The Origin of the Company:
A company called “Malá Šárka Homeowners Association a.s.”, registered office Tržiště 13, Praha 1, (hereinafter called “MŠHA a.s.”), was founded in 1996 with a purpose to continue with the precinct administration. The main object was a complex development of the Průhonský háj area, which meant:
- development contribution to technical infrastructure (mainly water and energy supply, rainwater and sewerage drains, providing telecommunication connection and security services)
- providing sustained and coordinated maintenance of technical infrastructure and communal areas
- ensuring the basic principles of the “Malá Šárka” project comply with the approved area and planning permissions and construction documentation.
- contribution to reaching the common aims and interests of the current and future owners of the lots of lands and dwellings in the Malá Šárka Precinct and to protect the housing and living qualities.

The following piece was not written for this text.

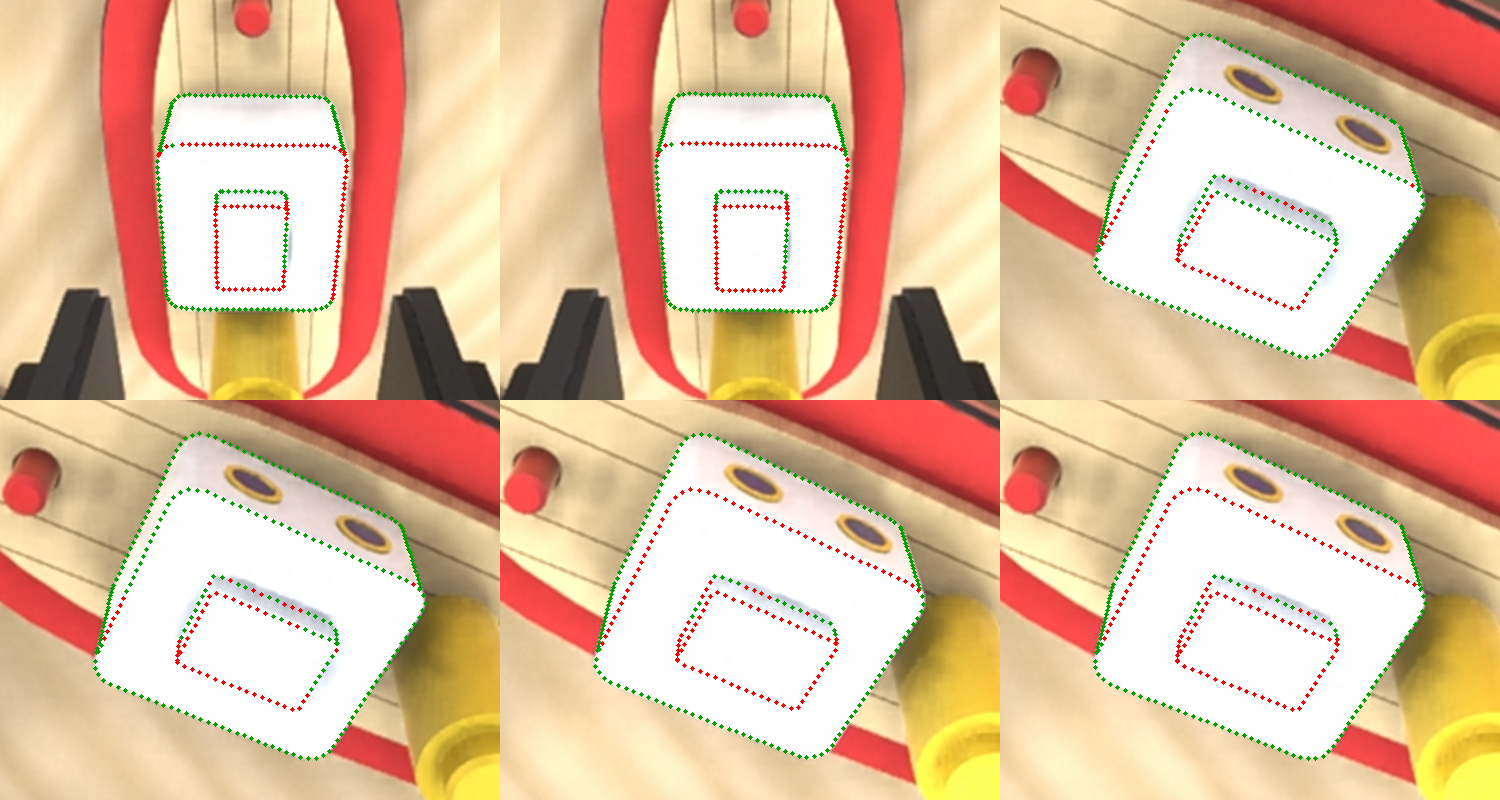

The first construction phase was finished and the first inhabitants moved in 1996 and the whole development was completed in 2000.

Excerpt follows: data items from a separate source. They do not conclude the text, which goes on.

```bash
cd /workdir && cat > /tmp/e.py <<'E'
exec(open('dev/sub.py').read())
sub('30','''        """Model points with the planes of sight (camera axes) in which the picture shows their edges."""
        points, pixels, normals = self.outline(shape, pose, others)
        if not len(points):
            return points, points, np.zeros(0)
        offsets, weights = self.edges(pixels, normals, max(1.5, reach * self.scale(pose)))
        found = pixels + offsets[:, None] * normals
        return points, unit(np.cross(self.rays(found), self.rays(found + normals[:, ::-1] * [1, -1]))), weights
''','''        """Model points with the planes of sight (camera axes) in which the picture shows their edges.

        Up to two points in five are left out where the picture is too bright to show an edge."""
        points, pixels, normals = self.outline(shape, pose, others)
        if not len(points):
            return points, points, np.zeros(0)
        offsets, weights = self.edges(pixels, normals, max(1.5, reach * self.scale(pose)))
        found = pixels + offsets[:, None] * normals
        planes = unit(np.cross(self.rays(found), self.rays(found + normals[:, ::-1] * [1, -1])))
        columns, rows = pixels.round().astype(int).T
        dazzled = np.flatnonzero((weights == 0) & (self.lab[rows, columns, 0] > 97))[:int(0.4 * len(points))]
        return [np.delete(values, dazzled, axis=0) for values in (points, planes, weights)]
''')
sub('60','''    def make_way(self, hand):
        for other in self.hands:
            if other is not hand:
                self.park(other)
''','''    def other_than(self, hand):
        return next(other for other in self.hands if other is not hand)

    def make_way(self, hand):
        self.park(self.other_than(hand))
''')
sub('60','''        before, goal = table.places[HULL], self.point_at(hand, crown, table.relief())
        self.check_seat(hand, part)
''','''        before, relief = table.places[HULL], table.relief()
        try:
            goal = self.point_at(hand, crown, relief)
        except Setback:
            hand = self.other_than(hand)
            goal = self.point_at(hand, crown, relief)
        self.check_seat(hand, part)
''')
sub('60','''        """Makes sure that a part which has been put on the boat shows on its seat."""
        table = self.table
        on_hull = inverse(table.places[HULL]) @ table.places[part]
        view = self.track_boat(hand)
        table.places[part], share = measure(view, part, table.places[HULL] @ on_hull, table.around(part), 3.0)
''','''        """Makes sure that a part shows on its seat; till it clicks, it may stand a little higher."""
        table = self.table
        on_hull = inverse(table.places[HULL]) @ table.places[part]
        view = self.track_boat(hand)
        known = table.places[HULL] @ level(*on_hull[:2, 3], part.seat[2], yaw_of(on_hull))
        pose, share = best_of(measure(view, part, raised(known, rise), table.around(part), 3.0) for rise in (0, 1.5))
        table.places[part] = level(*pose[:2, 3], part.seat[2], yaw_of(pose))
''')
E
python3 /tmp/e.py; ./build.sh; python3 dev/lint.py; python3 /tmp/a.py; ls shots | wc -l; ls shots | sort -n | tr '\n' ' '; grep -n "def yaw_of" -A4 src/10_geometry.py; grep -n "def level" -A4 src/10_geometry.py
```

The Company Shares are solely allocated to the individual or a company who owns a property within the Malá Šárka Precinct. The ownership of such a property and shares is indivisible and this indivisibility is embedded in the “MŠAH a.s.” Statutes and internal Organizational Standards.
The capital stock of the Company was comprised partly by a financial investment and partly by nonmonetary investments – i.e. lots of land, infrastructure network which was built on behalf of “MŠAH a.s.” (sewerage drains, water, gas and electricity mains, telephone lines), as presented and evaluated by expert’s statement no. 631/96, from 20th May 1996, prepared by Doc. Ing. František Čihák, CSc.
The capital stock of the Company “MŠAH a.s.” was distributed on 77,610 pieces inscribed shares with the nominal value of each share amounted to CZK 2163.
Shares of the Company are securities, to which relates shareholder’s rights to participate in conformity with legal regulations and Statutes in the Company management, in its eventual profit and liquidation balance in case of the Company dissolution. Shares of the Company are indivisible. Shares of the Company have form and appropriateness of documentary securities and are not publicly tradable.
A decision to fundamentally change the concept and operation of “MŠAH a.s.” was made in 2000. To follow this trend the General Assembly Meeting decided in August 2000 to :
- change the scope of the Company from entrepreneurial to nonprofit one – to change the subject of business from movable and immovable assets property management and trade to intermediating services by purchasing them and selling them not-for-profit to those of its shareholders, who have entered into a relevant contract with the Company.
- aim the Company’s activity at mediating services to ensure the set high level of environmental culture, living quality and the protection of persons and property
- voluntary convey roads and selected infrastructure to the property and management of Prague Capital City Council and as a result of this convey to decrease the capital stock and the nominal value of a share, to project these changes into amended Statutes, contractual relations, administration and property management and herewith to optimize the “MŠAH a.s.” activity to decrease its permanently growing costs
In 2001 is the company Malá Šárka Homeowners Association a.s. renamed to Malá Šárka a.s. (hereinafter called „MŠ a.s.“), registered office Nad Markytou 728, PSČ 164 00 Praha 6, IČ: 25059777, with the Company’s scope of business as Service Intermediation
The Company intermediates services by purchasing them and selling them not-for-profit to those of its shareholders, who have entered into a relevant contract with the Company. The type, extent, frequency of provided services and service charges, which ensure the non-profitable management, are approved by the General Assembly in accordance with the Company’s Statuses.
During 2002, in accordance with the 7th General Assembly Meeting, the Board of Directors completed roads and selected infrastructure convey to Prague Capital City Council except the noise barrier, which the Council Representative rejected to take over. Subsequently these changes were recorded at the Cadastre of Real Estate. The Board of Directors further proceeded with decreasing the Capital Stock and decreasing the nominal value of a Share, and furthermore ensuring the set level of environmental culture and living quality. Especially the park re-cultivation was very successful without any negative influence on the shareholders’ service charges.
Subsequently in 2004 the General Assembly Meeting approved the decrease of the Capital Stock.
The reason for the decrease was financial backing of the loss shown in the 2002 financial closing as a result of voluntary conveyance of a part of the Company’s asset (roads and infrastructure without the noise barrier) to the Prague Capital City Council according to the gift covenant from 25. February 2002 No. DAN/23/07/000495/2002. The Capital Stock was decreased by reducing the nominal value of each share. The capital stock of the Company was distributed on 77,926 pieces common shares, the nominal value of each share amounts to CZK431.50. New shares were printed and interchanged. There is no foreign capital in the Company.